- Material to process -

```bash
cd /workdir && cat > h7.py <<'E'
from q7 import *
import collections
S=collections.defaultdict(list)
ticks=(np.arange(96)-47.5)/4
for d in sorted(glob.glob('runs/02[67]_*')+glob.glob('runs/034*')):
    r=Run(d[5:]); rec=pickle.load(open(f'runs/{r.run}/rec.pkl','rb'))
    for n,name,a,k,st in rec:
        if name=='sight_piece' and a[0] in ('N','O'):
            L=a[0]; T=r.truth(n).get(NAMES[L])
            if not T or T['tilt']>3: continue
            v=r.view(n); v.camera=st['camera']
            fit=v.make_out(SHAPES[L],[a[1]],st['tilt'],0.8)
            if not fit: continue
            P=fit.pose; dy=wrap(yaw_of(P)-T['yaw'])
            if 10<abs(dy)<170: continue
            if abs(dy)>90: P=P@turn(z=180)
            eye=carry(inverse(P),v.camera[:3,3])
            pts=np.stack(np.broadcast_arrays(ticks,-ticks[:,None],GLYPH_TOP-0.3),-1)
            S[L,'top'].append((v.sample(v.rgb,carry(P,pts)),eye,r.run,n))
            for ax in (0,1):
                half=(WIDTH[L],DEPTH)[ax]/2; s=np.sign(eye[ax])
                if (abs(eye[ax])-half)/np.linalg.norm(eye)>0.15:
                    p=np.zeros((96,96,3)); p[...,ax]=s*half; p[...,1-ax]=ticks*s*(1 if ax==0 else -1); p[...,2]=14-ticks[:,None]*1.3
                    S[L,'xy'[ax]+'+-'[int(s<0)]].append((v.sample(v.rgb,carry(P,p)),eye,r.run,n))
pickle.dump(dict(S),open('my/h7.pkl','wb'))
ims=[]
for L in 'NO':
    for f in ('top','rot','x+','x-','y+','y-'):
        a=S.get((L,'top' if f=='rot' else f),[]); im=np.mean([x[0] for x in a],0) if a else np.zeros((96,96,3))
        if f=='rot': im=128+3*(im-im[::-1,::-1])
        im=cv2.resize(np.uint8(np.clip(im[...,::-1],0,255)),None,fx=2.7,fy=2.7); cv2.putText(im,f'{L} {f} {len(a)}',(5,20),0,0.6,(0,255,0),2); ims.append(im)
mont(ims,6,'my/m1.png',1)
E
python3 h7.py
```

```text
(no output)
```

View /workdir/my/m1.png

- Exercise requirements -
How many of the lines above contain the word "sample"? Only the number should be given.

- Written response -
2